The project will implement a new allocations and accounting model that will allow institutional administrators to track utilization across federated sites and use this data as an exchange mechanism between partner sites. This data will demonstrate the potential benefits of sharing institutional resources such as deploying local infrastructure that is right-sized for steady state usage rather than irregular peak loads.
Federation components, documentation, and best practices developed in this grant will be provided to the national community with the information necessary to create customized Virtual Machine instances, leverage resources at federated sites, burst to AWS, access, move, and share large-scale data, and deploy new cloud federations.
Cloud provider AWS will collaborate with the federation developers and scientists. “We are excited to work with the Aristotle team to provide cost-effective and scalable infrastructure that helps accelerate the time to science,” said Jamie Kinney, Senior Manager Scientific Computing, Amazon Web Services, Inc.

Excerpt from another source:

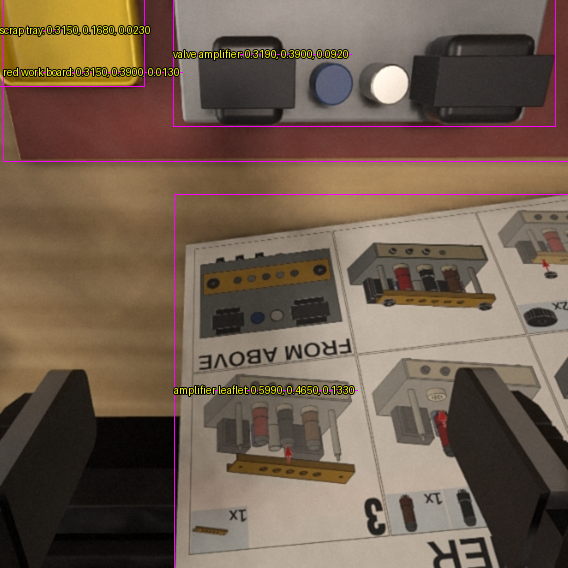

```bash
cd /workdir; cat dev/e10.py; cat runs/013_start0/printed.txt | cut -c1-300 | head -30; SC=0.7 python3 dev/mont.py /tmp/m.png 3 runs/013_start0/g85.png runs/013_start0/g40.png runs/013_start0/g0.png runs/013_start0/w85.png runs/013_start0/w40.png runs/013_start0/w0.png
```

Scientists will use the federation to solve data challenges. “We plan to use Aristotle to exploit cloud-based parallelism and perform asynchronous, interactive analysis of complex environmental models that generate thousands of data files” said Patrick Reed, a Cornell University Civil and Environmental Engineering researcher who collaborates with University of North Carolina, Chapel Hill and Penn State engineers. “We will use Aristotle to enhance our decision management tools so that we can solve problems of increasing complexity such as helping cities to better manage their drought risks.”
According to Varun Chandola, a Computer Science and Engineering researcher at the UB, massive troves of geospatial data such as earth observation and climate simulations are scattered around the world within the data archives of researchers, government, and the private sector. Chandola is working with colleagues at NASA Ames, Oak Ridge National Laboratory, and several universities on streamlining the integrated visualization and analysis of geo-data. “We plan to use Aristotle to develop a cloud-based solution that allows researchers to seamlessly integrate heterogeneous geo-data from a variety of sources into a cloud-based analysis engine,” Chandola said.

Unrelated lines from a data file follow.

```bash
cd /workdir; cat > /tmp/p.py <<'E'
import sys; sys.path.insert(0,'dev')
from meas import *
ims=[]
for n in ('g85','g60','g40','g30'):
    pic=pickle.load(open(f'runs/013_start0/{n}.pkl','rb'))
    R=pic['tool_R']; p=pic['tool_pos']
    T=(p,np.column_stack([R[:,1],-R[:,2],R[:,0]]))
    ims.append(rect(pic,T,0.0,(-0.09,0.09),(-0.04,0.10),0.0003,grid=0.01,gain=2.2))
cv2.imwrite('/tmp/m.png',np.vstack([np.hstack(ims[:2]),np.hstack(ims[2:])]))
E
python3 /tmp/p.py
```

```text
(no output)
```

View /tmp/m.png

“Research scientists and their collaborators are gathering sensor data and scientific images to optimize food productivity and security,” said Kate McCurdy, Director of the Sedgwick Reserve, a 5,896 acre nature reserve in California. “The scientists wish to combine this data with images taken by the general public and stored in commercial clouds,” she explained. “By combining campus clouds and commercial cloud services, the federated cloud approach implemented by Aristotle will provide the data structure we need.”
“This award continues NSF’s multi-year strategy to stimulate exploration of scalable and sustainable data infrastructure models that facilitate collaborative research across disciplines and institutions,” said Amy Walton, Program Director, Advanced Cyberinfrastructure Division, NSF. “By experimenting with cloud usage metrics, collaborating with a commercial cloud vendor, and exploring pricing/trading allocation mechanisms, the project will provide valuable information about how the innovations work in a range of situations, and how this ‘market approach’ integrates within the larger research ecosystem.”

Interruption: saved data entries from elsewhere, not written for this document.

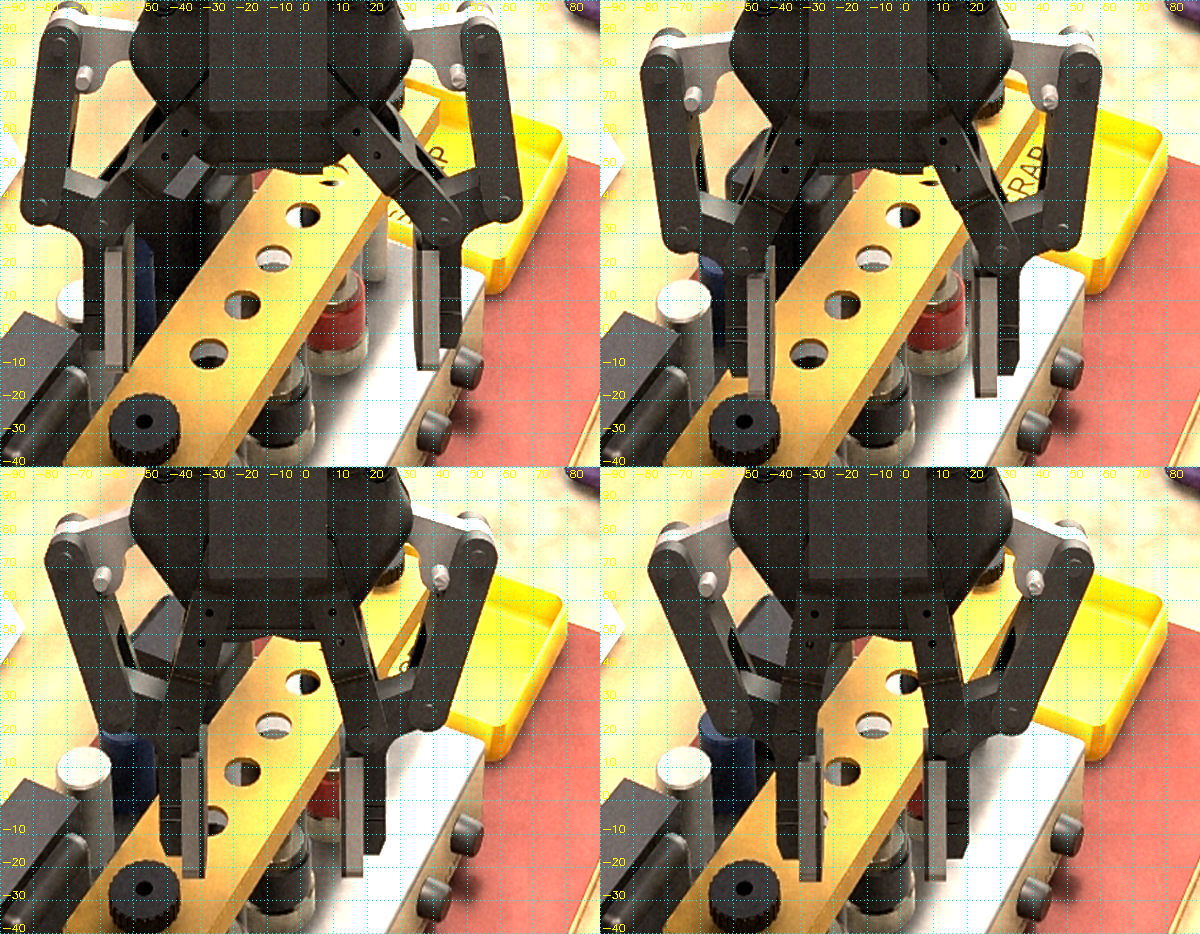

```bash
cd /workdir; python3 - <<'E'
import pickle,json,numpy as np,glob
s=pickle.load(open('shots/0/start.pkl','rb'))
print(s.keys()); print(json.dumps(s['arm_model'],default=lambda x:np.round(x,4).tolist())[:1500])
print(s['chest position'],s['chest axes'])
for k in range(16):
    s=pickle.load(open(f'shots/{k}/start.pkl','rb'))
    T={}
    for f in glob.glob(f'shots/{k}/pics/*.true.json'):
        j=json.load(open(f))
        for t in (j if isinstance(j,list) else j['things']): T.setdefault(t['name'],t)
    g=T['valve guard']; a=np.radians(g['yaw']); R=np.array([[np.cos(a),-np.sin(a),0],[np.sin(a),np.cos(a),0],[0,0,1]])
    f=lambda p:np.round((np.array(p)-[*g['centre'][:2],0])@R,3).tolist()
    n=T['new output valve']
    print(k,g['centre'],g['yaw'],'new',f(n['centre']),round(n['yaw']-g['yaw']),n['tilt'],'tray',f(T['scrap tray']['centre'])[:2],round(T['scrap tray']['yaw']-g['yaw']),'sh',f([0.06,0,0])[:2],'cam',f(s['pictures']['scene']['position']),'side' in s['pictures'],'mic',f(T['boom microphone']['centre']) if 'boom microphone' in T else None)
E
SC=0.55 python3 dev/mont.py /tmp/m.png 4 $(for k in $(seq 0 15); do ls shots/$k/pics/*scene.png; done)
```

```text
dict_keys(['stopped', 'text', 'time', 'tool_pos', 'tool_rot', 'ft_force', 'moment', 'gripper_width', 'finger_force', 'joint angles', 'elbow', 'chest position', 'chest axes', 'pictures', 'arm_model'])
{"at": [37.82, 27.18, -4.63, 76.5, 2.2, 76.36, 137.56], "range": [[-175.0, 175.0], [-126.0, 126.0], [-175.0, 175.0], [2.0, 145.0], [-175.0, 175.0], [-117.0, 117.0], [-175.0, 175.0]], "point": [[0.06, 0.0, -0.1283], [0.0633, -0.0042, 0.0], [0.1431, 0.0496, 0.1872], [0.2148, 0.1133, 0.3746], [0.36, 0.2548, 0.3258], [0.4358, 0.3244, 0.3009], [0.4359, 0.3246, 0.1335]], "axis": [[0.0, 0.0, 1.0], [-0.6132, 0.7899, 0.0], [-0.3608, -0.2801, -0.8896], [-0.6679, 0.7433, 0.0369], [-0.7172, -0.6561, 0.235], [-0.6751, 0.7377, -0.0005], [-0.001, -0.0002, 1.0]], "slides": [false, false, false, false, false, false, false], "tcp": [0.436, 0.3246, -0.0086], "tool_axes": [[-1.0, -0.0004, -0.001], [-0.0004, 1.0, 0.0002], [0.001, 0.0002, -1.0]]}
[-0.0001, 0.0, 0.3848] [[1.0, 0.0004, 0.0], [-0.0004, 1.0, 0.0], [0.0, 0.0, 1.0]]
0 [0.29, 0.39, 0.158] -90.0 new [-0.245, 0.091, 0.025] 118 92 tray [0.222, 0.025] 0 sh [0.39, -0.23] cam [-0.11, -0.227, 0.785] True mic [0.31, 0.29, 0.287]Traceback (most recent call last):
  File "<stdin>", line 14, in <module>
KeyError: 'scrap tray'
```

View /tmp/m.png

Sharing cloud computing and storage assets between institutions and bursting to commercial clouds when appropriate is definitely a model worth a serious trial,” said Robert A. Buhrman, Senior Vice Provost for Research at Cornell. “Creating federated clouds has the potential to increase multi-institutional and multi-disciplinary research collaborations, enhance data-driven insights, and reduce capital expenditures.”